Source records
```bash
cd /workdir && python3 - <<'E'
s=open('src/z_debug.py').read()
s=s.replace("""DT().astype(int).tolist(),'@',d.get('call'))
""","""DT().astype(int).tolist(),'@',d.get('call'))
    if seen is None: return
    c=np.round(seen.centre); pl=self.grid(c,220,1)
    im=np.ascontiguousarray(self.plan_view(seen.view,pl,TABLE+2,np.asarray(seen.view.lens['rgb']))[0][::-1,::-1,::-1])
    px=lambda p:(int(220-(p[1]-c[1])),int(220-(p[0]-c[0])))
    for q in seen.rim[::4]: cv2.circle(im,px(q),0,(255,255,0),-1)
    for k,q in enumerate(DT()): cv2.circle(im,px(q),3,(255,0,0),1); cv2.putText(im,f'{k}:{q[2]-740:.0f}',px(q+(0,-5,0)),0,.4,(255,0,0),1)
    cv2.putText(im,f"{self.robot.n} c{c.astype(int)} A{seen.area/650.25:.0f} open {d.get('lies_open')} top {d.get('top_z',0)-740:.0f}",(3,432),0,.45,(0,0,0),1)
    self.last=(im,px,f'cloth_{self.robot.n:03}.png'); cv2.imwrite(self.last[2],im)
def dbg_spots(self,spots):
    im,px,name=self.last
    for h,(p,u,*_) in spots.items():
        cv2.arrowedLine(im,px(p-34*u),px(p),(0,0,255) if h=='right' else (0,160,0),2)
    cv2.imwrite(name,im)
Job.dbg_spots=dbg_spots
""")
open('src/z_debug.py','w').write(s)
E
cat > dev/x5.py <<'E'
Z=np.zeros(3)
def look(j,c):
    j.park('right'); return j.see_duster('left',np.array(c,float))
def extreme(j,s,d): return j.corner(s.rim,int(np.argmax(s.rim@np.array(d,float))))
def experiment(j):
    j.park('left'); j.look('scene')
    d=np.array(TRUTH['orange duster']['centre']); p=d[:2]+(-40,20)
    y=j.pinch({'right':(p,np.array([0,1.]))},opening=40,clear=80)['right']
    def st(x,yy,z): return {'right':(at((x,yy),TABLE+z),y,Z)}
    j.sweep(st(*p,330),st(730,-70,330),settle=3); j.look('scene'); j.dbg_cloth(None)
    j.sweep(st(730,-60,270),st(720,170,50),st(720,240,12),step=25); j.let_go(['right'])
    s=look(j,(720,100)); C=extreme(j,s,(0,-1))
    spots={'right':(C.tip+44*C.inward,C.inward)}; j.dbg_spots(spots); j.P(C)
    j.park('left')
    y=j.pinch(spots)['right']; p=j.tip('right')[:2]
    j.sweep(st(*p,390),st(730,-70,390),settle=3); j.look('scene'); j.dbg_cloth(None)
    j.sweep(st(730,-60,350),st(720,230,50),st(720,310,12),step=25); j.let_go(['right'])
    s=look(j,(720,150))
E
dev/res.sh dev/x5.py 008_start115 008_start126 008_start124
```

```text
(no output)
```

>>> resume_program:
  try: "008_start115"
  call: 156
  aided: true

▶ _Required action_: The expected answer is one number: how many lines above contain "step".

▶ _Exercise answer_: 2